The team wanted to find a way to test different forms of that medication to see if they could find one that worked better and was safer to take. So they used induced pluripotent stem cells (iPSCs) from patients with LQTS to do just that.

iPSCs are cells that are made from human tissue – usually skin – that can then be turned into any other cell in the body. In this case, they took tissue from people with LQTS and then turned them into heart cells called cardiomyocytes, the kind affected by the disease. The beauty of this technique is that even though these cells came from another source, they now look and act like cardiomyocytes affected by LQTS.

Dr. Mark Mercola, Stanford

In a news release Stanford’s Dr. Mark Mercola, the senior author of the study, said using these kinds of cells gave them a powerful tool.

“Drugs for heart disease are typically developed using overly simplified models, like tumor cells engineered in a specific way to mimic a biochemical event. Consequently, drugs like this one, mexiletine, have undesirable properties of concern in treating patients. Here, we used cells from a patient to generate that person’s heart muscle cells in a dish so we could visualize both the good and bad effects of the drug.”

The researchers then used these man-made cardiomyocytes to test various drugs that were very similar in structure to mexiletine. They were looking for ones that could help stabilize the heart arrhythmia but didn’t produce the unpleasant side effects. And they found some promising candidates.
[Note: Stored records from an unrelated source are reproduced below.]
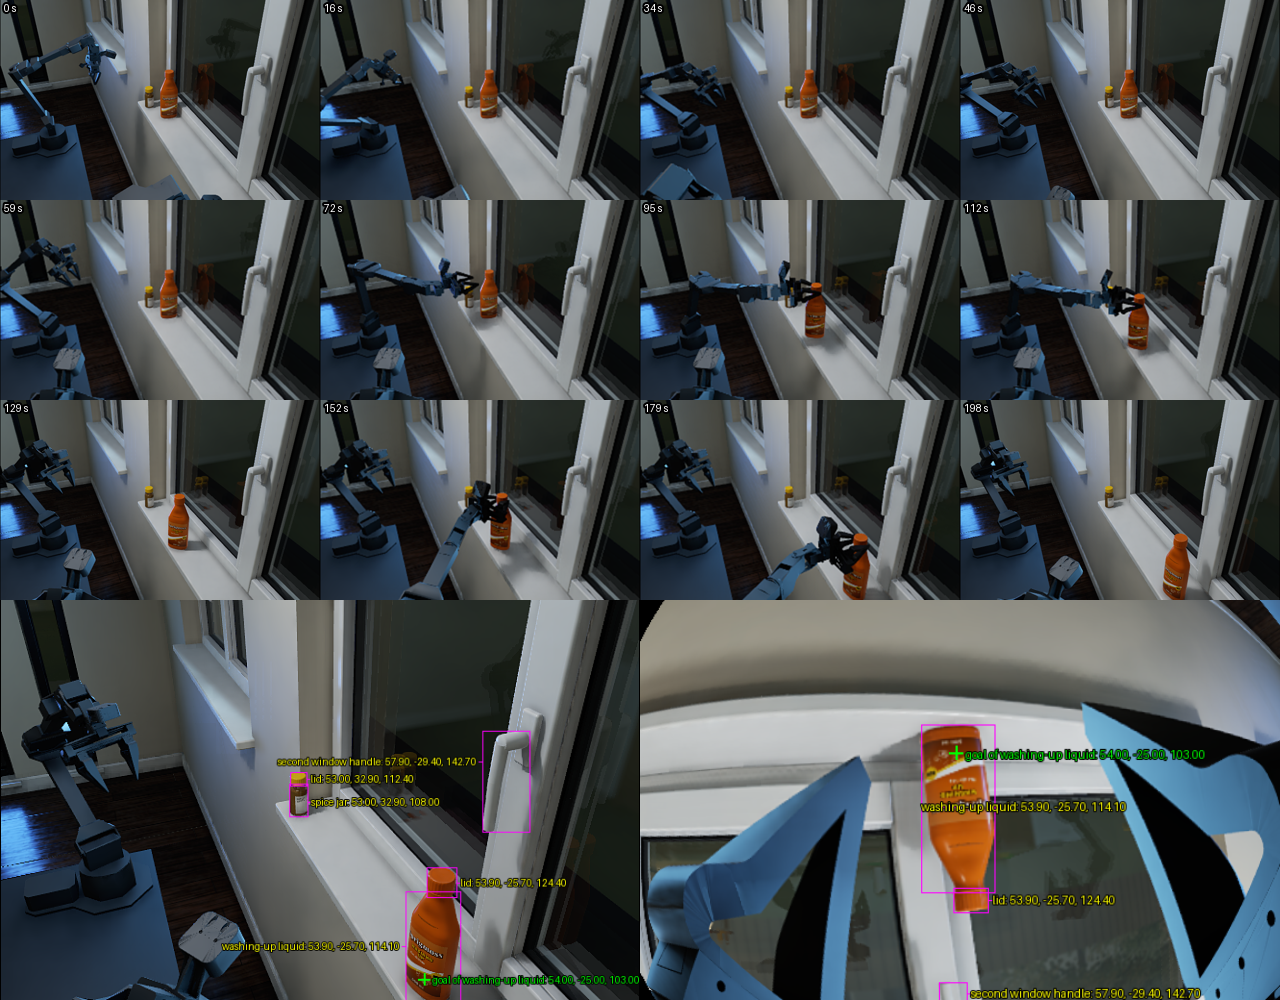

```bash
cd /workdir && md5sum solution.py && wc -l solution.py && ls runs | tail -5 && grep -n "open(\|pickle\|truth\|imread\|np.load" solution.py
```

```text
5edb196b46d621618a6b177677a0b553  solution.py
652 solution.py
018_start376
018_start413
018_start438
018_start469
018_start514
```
Study first author, Dr. Wesley McKeithan, says the bigger impact of the study is that they were able to show how this kind of cell from patients with a particular disease can be used to “guide drug development and identify better drug improvement and optimization in a large-scale manner.”

 “Our approach shows the feasibility of introducing human disease models early in the drug development pipeline and opens the door for precision drug design to improve therapies for patients.”

The study is published in the journal Cell Stem Cell.